We use cookies. Read the Privacy and Cookie Policy

Глава III

Уголок Украины. Рубежное

Первые пять лет моей жизни, с 1912 по 1917 год, обогатили ее навсегда.

Мои сестры, намного моложе меня, родились в тяжелые годы революции, и казалось мне, что они остались «за дверью» волшебного, сказочного детства, что они ничего не видели, ничего не знают… не знают даже наших родителей.

Я родилась 23 августа 1912 года в родовом имении моих прадедов, около — тогда еще села — Лисичанска.

Потом мы жили на Балтике переезжали из порта в порт, меняли меблированные квартиры, и даже если жизнь и была полна интереса и новых впечатлений, я знала, что летом мы вернемся домой в Рубежное, где мне все знакомо, где все свое, где всех я знала…

Удивительным образом запечатлелись в моей памяти детские воспоминания, отрывки картин, любимые лица.

Рубежное навсегда останется для меня Россией — той, которую я люблю: белый дом с колоннами и множеством окон, открывающихся в парк, запах сирени и черемухи, песнь соловья и хор лягушек, поднимающийся с Донца в тихие летние вечера.

На старых фотографиях дом все еще живет своей мирной жизнью XIX века, которой не коснулись потрясения XX; тихая жизнь, которую я еще застала.

Самые известные русские писатели воспевали Украину. Все дети знали наизусть описания ее ночей, ее рек «чище серебра», ее безграничных степей и цветущих хуторов, утопающих в вишневых рощах.

«Ты знаешь край, где все обильем дышит?»

И я знала!

Я открывала этот мир восхищенным взглядом детства. Небо — такое высокое и чистое, это небо совсем маленького ребенка, который рассматривает его из своей колыбели, внимательно следя за легким полетом облаков. Игра солнца сквозь листву, светлые и темные пятна по земле — это тот мерцающий, зыбкий мир, в котором ребенок делает свои первые, неуверенные шаги.

От лета к лету, по мере того как росла, я понемногу открывала этот зачарованный край, который, как мне казалось, простирался в бесконечность.

Тенистые аллеи лучами разбегались во всех направлениях от овальной площадки в центре парка, множились в тропинках, сбегавших с холма к Донцу, к лесу, в поля… Главная аллея, усаженная густой сиренью, исчезала в рощах вишен, яблонь, груш…

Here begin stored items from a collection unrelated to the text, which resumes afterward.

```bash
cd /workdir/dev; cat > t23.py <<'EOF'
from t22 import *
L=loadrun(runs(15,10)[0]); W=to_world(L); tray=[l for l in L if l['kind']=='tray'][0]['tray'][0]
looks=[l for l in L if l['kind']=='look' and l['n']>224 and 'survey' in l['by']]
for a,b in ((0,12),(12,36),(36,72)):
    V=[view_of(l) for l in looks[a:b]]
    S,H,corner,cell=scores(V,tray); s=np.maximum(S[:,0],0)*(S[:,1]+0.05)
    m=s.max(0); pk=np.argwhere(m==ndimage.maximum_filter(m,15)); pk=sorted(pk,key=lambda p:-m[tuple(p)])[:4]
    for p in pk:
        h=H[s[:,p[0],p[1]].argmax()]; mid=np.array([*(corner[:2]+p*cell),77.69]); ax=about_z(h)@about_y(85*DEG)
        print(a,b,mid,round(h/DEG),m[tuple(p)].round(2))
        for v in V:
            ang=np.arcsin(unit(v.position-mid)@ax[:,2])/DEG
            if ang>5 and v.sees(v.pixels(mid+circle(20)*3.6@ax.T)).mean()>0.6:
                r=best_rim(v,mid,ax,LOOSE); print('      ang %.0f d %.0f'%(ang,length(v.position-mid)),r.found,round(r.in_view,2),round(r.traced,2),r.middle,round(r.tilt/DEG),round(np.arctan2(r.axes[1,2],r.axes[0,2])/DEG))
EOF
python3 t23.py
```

Удивительно явственно предстают перед взором картины прошлого, когда прошлое запечатлено в сердце!

Там, у Донца, дом, вероятно, давно уже не существует. Но он живет еще в Бизерте на фотографиях в дубовых рамках, которые папа сам для меня сделал.

Для всех — это лишь фасад на пожелтевшем картоне, и только лишь одна я могу распахнуть двери и войти в этот дом.

Старомодная гостиная, красное дерево, темно-красный бархат. Застекленная дверь открывается в парк. Старинные портреты, секретер со множеством ящичков, пожелтевшие фотографии… Здесь еще живут воспоминания. Здесь и еще в рабочем кабинете дяди Мирона со стенами, заставленными полками юридических книг. Дядя Мирон — мировой судья. Он работает под строгим взором мрачного мужчины, чей портрет занимает почетное место. «Портрет неизвестного» — как пишут в музеях.

Узнаю ли я когда-нибудь, кто он был?

Может быть, это он покоится в глубине парка, там, где аллеи, теряясь в беспорядочно разросшемся кустарнике, упираются в деревянный забор с заколоченной калиткой над оврагом.

В этом отдаленном углу парка сохранились две одинокие могилы с надгробными плитами из черного мрамора с небольшим квадратным отверстием, плотно замкнутым заржавевшей створкой, отчего все здесь кажется еще таинственнее.

Не помню, выгравированы ли имена на мраморе.

— Первые владельцы Рубежного, — как-то ответил папа на вопрос, кто здесь похоронен.

Почему я его не расспросила подробнее?

Навсегда вместе и вдали от всего покоится здесь супружеская пара, построившая этот дом, посадившая деревья, прожившая здесь, возможно, всю жизнь с конца XVIII до начала XIX века.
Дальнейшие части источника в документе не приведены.